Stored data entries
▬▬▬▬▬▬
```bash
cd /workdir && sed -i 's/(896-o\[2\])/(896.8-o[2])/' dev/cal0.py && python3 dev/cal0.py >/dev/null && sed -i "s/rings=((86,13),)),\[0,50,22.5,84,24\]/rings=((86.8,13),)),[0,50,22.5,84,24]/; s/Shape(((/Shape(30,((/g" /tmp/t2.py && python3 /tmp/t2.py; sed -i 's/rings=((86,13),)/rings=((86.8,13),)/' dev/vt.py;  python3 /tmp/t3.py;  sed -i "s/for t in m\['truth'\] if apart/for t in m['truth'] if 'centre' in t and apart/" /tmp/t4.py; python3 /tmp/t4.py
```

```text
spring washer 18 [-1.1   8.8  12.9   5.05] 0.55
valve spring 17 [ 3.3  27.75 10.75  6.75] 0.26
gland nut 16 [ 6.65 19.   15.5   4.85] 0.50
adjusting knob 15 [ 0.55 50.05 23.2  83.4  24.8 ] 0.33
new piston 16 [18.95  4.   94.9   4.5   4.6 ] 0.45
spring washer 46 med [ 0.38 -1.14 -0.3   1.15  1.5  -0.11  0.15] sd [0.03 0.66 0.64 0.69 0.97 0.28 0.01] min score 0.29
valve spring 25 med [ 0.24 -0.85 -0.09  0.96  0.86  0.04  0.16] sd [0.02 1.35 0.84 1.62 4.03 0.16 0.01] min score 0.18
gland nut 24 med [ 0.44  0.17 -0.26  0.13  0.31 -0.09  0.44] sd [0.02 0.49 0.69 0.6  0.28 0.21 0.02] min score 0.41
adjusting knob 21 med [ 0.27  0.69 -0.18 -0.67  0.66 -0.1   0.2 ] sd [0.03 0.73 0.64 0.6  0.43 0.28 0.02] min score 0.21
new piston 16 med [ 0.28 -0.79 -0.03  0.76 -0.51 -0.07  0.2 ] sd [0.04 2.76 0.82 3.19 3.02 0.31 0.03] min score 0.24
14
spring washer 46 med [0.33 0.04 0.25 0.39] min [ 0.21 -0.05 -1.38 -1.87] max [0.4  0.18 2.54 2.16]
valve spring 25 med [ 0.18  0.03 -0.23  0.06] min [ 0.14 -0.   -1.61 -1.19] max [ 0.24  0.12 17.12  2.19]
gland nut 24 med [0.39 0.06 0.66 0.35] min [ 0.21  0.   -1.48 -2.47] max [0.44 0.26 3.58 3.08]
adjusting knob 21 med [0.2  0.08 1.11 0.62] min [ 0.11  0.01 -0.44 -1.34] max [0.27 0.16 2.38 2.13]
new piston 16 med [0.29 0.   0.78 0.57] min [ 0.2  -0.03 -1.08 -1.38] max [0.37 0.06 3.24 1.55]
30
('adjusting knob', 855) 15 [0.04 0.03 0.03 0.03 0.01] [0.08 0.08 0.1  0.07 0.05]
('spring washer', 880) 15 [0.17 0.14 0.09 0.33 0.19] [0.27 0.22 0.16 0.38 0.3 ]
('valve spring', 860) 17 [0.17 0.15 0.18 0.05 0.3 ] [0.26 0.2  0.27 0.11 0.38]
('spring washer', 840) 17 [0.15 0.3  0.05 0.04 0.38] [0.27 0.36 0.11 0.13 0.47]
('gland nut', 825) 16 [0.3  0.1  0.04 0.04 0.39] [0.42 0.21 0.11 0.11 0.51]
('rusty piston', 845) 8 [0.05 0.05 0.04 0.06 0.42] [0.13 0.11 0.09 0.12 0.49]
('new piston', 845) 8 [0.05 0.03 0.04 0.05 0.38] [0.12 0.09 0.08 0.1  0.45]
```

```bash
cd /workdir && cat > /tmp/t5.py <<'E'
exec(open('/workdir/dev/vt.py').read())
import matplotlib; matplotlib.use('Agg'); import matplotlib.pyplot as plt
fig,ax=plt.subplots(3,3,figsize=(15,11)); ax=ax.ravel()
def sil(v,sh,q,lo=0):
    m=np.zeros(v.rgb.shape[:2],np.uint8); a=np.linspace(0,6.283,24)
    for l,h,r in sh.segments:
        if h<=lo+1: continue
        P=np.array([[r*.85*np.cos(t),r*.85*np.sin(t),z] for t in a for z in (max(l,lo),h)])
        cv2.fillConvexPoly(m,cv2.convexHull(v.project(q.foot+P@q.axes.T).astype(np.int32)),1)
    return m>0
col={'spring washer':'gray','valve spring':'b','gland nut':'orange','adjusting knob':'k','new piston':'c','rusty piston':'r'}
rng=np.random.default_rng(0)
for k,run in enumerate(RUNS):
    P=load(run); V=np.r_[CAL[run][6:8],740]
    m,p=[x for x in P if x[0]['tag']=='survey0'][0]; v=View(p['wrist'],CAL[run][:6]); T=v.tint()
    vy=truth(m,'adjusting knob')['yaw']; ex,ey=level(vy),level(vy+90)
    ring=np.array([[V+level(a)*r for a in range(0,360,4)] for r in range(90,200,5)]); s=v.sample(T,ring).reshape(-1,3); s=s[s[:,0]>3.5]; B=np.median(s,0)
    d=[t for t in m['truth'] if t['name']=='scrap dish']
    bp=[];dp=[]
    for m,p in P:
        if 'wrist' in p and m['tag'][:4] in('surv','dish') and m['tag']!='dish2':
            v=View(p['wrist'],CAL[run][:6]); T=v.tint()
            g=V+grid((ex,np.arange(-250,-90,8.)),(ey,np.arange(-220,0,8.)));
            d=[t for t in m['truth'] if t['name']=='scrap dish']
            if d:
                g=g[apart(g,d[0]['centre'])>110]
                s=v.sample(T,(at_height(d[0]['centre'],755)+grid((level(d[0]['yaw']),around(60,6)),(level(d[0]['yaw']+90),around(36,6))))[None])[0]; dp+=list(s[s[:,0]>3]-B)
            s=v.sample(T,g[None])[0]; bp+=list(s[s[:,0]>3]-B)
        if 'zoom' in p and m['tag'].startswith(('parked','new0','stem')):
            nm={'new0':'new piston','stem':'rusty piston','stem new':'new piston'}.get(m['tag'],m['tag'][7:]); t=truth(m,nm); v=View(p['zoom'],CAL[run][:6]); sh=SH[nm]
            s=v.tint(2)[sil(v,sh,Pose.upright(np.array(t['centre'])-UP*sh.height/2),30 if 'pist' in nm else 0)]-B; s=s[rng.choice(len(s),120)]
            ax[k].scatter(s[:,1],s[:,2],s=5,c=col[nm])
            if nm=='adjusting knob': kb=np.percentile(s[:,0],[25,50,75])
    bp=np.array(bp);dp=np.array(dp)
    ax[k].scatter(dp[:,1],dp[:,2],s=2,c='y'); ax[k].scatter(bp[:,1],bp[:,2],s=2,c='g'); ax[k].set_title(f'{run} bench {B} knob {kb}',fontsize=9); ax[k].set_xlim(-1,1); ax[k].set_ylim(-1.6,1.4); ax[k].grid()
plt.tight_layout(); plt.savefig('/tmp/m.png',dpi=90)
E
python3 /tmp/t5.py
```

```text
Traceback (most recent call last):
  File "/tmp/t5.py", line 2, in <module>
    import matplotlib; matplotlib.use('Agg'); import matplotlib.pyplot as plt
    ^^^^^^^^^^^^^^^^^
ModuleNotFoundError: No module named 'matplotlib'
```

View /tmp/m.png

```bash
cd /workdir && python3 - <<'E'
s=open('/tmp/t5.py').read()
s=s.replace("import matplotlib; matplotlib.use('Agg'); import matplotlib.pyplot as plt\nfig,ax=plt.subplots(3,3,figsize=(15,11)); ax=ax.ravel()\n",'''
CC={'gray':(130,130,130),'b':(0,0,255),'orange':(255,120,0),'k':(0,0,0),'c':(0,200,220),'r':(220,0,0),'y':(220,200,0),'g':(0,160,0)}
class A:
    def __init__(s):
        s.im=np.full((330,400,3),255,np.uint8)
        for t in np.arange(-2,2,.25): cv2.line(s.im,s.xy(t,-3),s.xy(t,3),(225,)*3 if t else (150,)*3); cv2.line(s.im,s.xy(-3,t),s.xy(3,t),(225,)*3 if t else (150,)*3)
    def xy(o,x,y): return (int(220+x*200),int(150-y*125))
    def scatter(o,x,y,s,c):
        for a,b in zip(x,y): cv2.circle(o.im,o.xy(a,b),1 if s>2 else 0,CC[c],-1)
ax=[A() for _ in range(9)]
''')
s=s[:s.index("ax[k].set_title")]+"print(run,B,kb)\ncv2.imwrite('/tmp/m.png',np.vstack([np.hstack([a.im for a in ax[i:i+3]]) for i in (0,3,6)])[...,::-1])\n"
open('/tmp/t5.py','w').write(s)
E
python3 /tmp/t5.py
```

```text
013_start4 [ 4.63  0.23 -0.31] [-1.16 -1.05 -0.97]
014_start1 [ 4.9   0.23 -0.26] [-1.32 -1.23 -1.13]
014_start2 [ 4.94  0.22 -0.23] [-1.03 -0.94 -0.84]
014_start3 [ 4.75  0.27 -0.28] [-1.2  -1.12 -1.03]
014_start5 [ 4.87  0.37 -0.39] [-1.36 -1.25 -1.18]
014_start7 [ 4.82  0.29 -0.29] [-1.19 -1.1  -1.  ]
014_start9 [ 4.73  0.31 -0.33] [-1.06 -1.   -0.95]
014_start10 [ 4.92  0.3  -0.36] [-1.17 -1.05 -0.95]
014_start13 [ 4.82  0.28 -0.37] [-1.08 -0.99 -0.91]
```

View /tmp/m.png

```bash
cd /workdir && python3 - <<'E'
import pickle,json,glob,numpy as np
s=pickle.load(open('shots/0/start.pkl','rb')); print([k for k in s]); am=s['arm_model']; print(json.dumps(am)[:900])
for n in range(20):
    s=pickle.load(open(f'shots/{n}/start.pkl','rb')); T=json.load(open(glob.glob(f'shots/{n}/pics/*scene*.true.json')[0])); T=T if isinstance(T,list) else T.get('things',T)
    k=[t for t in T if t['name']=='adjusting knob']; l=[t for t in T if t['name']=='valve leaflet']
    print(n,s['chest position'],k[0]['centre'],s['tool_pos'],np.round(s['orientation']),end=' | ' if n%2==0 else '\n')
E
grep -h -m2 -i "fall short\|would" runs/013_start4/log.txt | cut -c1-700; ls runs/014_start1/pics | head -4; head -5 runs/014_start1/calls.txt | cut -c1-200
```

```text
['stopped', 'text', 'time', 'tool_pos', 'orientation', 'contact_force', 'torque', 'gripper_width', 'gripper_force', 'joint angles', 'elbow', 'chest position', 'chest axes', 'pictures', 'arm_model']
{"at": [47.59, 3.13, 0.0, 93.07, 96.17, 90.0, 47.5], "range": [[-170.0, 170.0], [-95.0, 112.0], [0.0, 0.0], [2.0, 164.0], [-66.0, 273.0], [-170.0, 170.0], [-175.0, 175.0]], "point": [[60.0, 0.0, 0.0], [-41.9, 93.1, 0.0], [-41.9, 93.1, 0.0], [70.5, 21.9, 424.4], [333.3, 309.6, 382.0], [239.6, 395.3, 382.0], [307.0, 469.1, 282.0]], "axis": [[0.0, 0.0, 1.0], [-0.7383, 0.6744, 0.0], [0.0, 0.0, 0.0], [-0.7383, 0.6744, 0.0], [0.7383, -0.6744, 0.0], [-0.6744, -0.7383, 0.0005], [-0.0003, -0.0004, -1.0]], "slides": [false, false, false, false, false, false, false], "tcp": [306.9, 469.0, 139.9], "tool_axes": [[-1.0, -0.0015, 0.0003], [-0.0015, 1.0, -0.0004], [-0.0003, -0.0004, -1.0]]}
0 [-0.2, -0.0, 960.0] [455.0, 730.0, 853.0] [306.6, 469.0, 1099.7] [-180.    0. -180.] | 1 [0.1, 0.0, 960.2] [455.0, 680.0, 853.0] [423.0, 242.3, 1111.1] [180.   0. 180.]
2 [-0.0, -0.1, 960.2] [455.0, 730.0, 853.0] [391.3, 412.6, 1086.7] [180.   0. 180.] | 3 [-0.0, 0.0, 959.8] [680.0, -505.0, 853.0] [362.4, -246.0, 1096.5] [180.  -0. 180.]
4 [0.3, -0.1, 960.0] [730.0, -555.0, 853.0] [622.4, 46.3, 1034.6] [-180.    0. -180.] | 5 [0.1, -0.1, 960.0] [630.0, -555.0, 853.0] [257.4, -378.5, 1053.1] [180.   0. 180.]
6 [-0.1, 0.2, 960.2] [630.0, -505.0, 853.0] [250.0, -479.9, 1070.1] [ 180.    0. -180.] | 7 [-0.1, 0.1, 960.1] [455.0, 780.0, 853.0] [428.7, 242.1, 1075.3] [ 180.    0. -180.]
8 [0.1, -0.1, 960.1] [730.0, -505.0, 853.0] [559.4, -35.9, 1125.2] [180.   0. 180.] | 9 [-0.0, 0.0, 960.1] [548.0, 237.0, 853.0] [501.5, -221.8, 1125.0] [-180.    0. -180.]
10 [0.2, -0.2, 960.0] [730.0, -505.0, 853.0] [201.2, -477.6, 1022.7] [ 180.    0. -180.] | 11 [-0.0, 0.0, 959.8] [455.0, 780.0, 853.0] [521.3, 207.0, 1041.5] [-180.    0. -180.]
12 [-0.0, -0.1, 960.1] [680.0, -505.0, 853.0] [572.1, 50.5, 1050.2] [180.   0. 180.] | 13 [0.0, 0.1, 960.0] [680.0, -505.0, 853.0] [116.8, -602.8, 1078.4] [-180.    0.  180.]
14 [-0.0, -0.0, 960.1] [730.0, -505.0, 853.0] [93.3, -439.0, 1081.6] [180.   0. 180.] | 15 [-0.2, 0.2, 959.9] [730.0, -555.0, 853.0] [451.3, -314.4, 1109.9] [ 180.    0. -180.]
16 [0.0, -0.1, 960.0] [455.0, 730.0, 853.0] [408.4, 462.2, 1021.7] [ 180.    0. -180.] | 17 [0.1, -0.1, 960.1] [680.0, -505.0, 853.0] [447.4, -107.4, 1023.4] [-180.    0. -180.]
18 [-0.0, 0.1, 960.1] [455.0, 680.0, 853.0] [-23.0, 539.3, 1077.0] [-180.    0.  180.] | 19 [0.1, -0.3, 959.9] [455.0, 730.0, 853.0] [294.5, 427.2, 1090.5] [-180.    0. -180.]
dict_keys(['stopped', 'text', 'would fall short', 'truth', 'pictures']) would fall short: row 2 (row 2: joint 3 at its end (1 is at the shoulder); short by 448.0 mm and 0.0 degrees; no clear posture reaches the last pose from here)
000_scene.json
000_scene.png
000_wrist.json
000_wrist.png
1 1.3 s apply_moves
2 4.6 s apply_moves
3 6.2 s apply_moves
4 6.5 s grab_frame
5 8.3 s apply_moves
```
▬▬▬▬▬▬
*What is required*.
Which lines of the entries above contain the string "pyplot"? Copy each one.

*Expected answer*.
import matplotlib; matplotlib.use('Agg'); import matplotlib.pyplot as plt
    import matplotlib; matplotlib.use('Agg'); import matplotlib.pyplot as plt
s=s.replace("import matplotlib; matplotlib.use('Agg'); import matplotlib.pyplot as plt\nfig,ax=plt.subplots(3,3,figsize=(15,11)); ax=ax.ravel()\n",'''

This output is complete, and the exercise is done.